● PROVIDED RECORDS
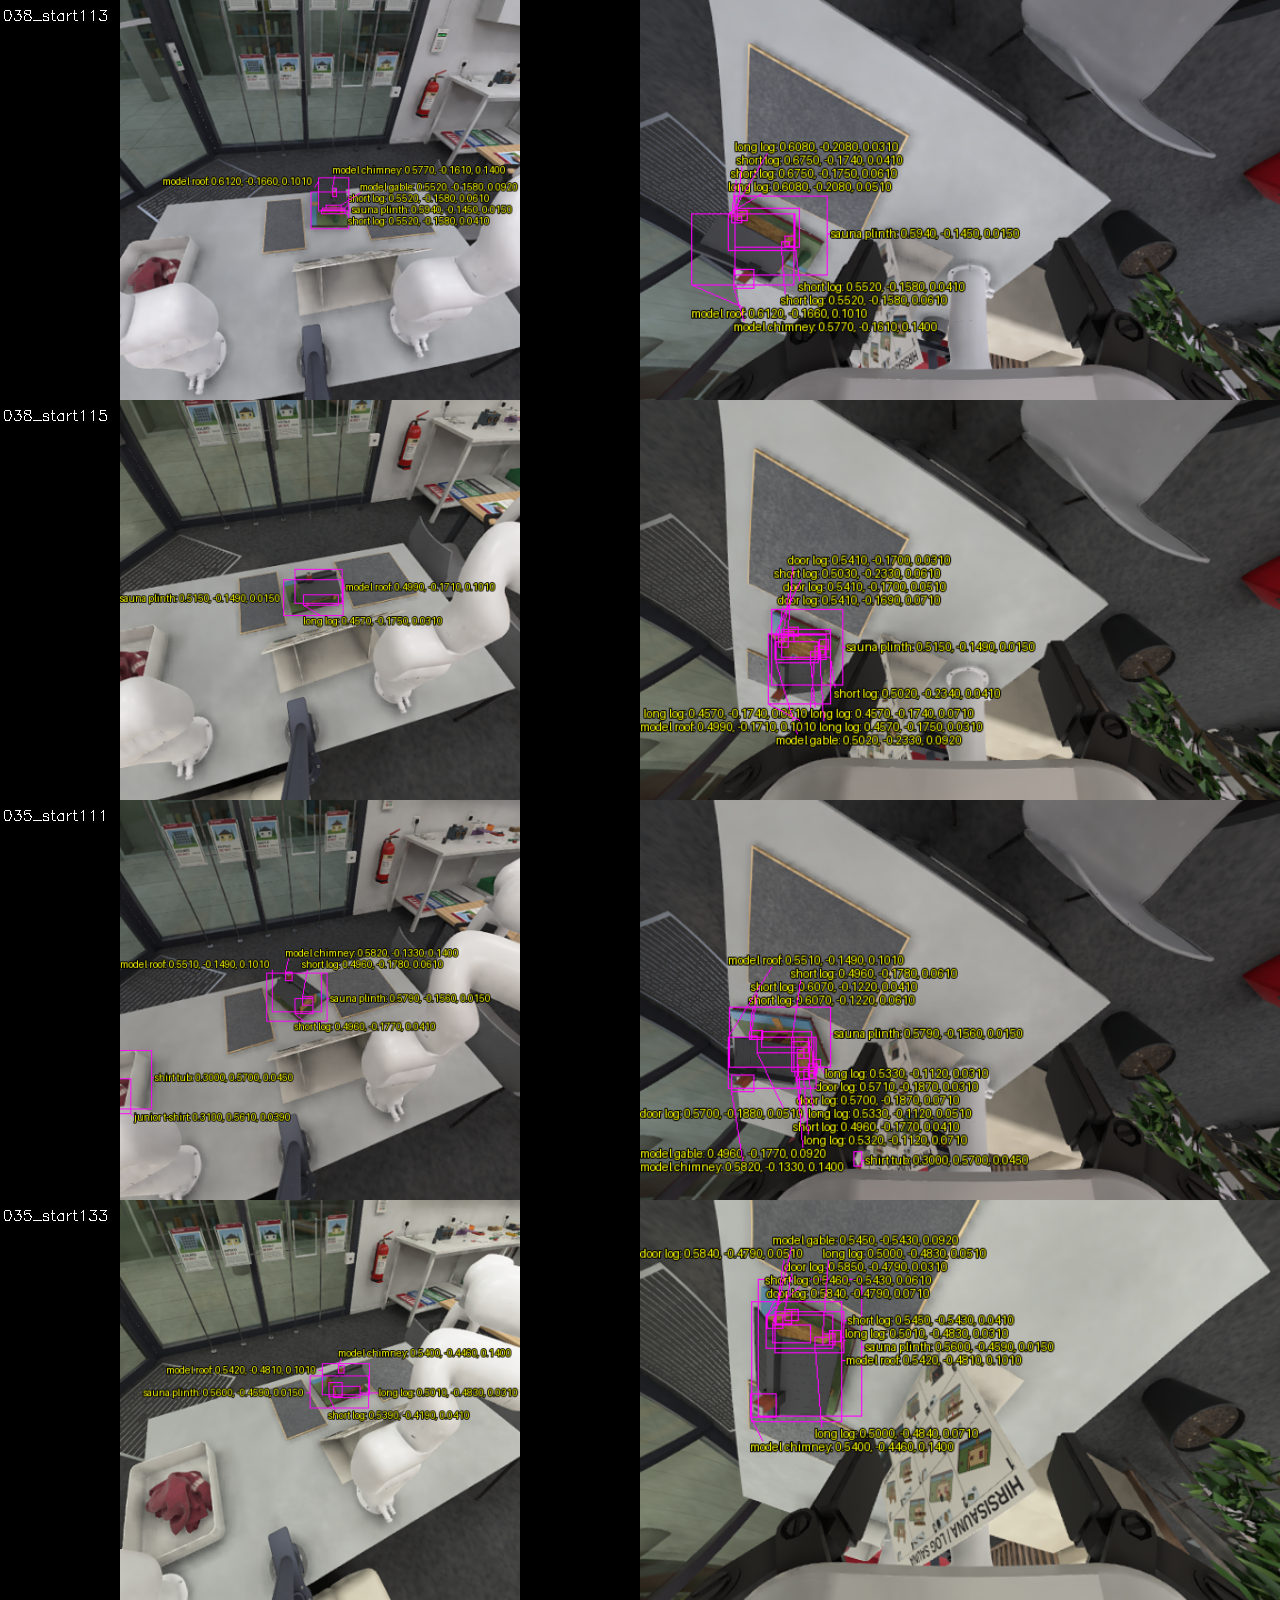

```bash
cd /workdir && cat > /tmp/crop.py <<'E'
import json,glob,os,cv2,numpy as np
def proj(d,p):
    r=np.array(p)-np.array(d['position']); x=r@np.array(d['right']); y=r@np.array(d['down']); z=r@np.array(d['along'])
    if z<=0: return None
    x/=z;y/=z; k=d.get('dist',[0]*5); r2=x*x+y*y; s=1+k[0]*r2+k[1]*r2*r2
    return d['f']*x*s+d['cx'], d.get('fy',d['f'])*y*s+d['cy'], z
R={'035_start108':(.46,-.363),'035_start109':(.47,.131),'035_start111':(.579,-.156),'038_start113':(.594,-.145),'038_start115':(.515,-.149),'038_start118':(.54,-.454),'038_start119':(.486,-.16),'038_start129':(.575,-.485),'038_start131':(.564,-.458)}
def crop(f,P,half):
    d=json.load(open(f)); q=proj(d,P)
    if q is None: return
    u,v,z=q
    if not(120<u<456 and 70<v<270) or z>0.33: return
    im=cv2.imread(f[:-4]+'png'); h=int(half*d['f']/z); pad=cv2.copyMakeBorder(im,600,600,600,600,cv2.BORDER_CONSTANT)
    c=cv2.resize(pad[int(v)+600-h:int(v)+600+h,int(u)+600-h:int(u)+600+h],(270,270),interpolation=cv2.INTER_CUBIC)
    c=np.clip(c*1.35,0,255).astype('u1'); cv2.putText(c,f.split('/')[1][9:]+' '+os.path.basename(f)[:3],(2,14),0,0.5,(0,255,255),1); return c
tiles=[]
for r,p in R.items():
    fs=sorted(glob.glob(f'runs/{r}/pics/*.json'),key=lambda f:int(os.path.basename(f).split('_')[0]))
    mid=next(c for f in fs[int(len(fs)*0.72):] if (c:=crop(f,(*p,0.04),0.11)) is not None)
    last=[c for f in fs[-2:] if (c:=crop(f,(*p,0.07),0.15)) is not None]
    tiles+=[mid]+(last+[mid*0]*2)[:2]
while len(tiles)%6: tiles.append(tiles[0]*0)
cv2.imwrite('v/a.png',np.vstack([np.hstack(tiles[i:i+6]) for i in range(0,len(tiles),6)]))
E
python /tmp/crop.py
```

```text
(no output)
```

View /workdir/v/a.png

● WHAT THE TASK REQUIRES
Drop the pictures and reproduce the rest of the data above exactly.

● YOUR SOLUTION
```bash
cd /workdir && cat > /tmp/crop.py <<'E'
import json,glob,os,cv2,numpy as np
def proj(d,p):
    r=np.array(p)-np.array(d['position']); x=r@np.array(d['right']); y=r@np.array(d['down']); z=r@np.array(d['along'])
    if z<=0: return None
    x/=z;y/=z; k=d.get('dist',[0]*5); r2=x*x+y*y; s=1+k[0]*r2+k[1]*r2*r2
    return d['f']*x*s+d['cx'], d.get('fy',d['f'])*y*s+d['cy'], z
R={'035_start108':(.46,-.363),'035_start109':(.47,.131),'035_start111':(.579,-.156),'038_start113':(.594,-.145),'038_start115':(.515,-.149),'038_start118':(.54,-.454),'038_start119':(.486,-.16),'038_start129':(.575,-.485),'038_start131':(.564,-.458)}
def crop(f,P,half):
    d=json.load(open(f)); q=proj(d,P)
    if q is None: return
    u,v,z=q
    if not(120<u<456 and 70<v<270) or z>0.33: return
    im=cv2.imread(f[:-4]+'png'); h=int(half*d['f']/z); pad=cv2.copyMakeBorder(im,600,600,600,600,cv2.BORDER_CONSTANT)
    c=cv2.resize(pad[int(v)+600-h:int(v)+600+h,int(u)+600-h:int(u)+600+h],(270,270),interpolation=cv2.INTER_CUBIC)
    c=np.clip(c*1.35,0,255).astype('u1'); cv2.putText(c,f.split('/')[1][9:]+' '+os.path.basename(f)[:3],(2,14),0,0.5,(0,255,255),1); return c
tiles=[]
for r,p in R.items():
    fs=sorted(glob.glob(f'runs/{r}/pics/*.json'),key=lambda f:int(os.path.basename(f).split('_')[0]))
    mid=next(c for f in fs[int(len(fs)*0.72):] if (c:=crop(f,(*p,0.04),0.11)) is not None)
    last=[c for f in fs[-2:] if (c:=crop(f,(*p,0.07),0.15)) is not None]
    tiles+=[mid]+(last+[mid*0]*2)[:2]
while len(tiles)%6: tiles.append(tiles[0]*0)
cv2.imwrite('v/a.png',np.vstack([np.hstack(tiles[i:i+6]) for i in range(0,len(tiles),6)]))
E
python /tmp/crop.py
```

```text
(no output)
```

View /workdir/v/a.png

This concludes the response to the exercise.